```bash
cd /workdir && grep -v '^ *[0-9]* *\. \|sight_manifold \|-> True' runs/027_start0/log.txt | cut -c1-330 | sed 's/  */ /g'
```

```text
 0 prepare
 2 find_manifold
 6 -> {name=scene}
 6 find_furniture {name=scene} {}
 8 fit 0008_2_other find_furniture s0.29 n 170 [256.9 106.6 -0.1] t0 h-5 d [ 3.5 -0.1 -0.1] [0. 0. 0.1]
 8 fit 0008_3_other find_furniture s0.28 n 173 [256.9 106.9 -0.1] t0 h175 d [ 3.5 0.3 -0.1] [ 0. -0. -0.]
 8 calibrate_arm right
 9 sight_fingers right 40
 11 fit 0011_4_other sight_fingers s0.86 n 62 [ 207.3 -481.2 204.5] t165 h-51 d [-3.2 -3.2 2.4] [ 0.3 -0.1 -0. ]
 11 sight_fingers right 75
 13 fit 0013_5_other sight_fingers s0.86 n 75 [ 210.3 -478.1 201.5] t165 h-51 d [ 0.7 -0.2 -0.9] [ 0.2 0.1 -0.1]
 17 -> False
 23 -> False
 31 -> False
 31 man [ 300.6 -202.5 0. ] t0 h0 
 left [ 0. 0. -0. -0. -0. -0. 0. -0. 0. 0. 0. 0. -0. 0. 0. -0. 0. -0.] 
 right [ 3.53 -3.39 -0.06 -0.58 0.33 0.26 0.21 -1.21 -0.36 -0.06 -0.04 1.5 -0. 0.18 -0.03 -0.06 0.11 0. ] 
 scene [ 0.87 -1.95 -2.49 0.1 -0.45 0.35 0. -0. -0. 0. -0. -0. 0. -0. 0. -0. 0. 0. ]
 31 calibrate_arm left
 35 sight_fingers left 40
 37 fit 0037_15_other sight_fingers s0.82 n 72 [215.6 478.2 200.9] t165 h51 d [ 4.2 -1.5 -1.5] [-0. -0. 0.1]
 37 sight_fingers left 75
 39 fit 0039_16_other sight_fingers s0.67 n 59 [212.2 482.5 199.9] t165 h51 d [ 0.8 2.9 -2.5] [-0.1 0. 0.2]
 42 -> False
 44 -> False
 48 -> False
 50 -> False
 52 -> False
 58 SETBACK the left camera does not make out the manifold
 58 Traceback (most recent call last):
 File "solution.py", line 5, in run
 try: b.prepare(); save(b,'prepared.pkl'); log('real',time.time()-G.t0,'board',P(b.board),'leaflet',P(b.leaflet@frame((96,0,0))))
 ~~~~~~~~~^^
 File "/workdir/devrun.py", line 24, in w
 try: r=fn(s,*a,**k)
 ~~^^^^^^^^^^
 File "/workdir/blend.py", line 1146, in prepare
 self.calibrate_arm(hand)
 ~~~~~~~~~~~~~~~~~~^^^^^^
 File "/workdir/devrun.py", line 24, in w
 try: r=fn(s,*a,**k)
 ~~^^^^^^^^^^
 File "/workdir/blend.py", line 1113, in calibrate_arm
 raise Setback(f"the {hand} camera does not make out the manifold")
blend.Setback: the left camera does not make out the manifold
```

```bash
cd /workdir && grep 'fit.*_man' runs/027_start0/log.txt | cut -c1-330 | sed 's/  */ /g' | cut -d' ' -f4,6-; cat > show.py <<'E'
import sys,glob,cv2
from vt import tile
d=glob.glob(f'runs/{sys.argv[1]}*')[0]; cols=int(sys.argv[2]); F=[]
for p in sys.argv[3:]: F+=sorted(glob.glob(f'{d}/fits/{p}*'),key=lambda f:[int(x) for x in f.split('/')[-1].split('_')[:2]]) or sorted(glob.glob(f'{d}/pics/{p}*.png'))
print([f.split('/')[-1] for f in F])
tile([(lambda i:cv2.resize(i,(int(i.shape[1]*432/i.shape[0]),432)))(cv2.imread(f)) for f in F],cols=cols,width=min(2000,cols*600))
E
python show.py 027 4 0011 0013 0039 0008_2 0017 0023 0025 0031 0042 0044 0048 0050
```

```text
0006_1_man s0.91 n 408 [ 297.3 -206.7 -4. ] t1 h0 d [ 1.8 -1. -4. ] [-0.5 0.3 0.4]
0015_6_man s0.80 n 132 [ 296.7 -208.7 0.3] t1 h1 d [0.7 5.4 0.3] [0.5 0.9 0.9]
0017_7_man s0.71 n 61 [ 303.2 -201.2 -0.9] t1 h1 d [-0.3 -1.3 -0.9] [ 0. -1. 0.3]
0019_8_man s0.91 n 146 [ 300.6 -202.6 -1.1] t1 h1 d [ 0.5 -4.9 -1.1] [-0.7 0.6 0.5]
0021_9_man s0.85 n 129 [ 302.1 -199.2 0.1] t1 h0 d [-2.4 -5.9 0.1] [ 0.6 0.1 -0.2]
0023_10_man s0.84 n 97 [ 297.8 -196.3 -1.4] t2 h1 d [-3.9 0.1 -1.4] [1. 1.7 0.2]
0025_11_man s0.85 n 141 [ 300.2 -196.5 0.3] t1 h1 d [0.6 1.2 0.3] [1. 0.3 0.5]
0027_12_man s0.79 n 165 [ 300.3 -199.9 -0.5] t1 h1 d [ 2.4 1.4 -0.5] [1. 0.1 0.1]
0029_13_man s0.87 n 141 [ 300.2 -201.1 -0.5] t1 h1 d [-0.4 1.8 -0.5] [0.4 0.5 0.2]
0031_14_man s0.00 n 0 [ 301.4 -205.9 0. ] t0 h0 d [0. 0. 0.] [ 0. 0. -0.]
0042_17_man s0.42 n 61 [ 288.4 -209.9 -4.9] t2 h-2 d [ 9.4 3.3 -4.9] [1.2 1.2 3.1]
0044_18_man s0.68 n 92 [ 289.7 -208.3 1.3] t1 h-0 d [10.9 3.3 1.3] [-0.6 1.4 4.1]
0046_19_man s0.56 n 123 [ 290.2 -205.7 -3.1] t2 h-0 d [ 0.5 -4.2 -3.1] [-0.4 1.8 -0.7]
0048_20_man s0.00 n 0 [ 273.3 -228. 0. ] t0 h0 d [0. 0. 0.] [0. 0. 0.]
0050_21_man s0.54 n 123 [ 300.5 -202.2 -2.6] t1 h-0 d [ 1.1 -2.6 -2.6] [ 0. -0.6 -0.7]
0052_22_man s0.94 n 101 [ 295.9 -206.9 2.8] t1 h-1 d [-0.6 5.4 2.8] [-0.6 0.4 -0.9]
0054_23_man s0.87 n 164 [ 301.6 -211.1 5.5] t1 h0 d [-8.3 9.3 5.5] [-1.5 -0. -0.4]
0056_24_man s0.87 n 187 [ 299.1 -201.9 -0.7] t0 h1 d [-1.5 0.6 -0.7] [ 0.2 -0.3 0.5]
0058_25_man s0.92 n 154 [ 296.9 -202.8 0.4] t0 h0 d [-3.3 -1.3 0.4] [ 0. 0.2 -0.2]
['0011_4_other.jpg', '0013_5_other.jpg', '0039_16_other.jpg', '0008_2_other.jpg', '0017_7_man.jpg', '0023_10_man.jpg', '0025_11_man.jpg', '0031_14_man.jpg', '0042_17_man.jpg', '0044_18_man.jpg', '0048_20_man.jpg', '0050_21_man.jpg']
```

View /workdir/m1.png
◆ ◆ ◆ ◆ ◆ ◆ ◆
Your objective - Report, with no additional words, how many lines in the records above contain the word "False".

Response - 8